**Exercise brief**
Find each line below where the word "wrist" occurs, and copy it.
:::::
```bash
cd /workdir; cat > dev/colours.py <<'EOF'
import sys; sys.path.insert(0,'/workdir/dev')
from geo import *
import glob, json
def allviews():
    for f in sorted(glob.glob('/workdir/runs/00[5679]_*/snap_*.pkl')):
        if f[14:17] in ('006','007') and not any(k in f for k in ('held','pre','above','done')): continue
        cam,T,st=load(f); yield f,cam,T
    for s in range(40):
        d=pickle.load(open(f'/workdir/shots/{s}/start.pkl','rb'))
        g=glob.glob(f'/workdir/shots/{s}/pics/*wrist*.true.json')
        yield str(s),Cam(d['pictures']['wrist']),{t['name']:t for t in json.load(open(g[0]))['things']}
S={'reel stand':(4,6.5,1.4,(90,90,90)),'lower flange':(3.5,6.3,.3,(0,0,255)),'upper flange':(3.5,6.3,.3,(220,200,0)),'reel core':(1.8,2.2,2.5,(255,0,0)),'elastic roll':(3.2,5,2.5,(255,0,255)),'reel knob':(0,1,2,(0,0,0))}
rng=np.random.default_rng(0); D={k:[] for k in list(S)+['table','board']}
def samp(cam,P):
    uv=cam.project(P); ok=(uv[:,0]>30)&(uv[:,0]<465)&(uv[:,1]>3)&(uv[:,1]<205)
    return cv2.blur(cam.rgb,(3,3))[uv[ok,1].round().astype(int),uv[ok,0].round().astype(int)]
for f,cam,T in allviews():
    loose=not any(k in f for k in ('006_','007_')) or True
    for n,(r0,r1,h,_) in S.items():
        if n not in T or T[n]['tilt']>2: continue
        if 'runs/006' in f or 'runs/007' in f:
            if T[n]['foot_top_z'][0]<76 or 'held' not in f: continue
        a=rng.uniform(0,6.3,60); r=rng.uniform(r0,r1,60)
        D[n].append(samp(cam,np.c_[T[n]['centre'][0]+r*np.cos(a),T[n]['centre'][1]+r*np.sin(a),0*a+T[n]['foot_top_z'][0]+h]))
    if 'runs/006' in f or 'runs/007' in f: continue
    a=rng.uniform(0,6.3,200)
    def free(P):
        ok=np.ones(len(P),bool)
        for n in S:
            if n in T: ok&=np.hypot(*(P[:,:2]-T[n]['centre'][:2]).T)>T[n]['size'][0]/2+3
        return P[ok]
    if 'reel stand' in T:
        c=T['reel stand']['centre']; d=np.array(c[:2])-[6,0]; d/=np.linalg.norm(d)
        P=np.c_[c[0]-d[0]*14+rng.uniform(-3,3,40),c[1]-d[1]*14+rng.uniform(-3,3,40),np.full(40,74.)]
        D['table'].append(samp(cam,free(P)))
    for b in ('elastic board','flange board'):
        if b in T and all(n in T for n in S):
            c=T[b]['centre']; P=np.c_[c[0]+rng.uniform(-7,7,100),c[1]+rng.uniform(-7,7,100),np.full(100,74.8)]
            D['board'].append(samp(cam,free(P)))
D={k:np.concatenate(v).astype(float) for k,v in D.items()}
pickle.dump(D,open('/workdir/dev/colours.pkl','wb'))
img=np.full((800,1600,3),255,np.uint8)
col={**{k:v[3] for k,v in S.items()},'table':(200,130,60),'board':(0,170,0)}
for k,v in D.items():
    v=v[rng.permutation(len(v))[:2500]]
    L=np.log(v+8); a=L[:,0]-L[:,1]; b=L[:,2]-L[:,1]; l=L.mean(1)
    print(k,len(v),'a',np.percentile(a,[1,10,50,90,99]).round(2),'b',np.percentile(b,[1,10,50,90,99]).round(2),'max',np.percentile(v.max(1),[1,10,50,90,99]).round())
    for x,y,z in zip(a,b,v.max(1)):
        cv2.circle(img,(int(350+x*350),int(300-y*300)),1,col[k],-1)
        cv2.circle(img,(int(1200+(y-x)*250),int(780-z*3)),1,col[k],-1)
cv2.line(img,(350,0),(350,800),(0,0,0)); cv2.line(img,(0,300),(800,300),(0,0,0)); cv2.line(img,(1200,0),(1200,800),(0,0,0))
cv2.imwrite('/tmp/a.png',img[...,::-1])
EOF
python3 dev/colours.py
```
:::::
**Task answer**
        g=glob.glob(f'/workdir/shots/{s}/pics/*wrist*.true.json')
        yield str(s),Cam(d['pictures']['wrist']),{t['name']:t for t in json.load(open(g[0]))['things']}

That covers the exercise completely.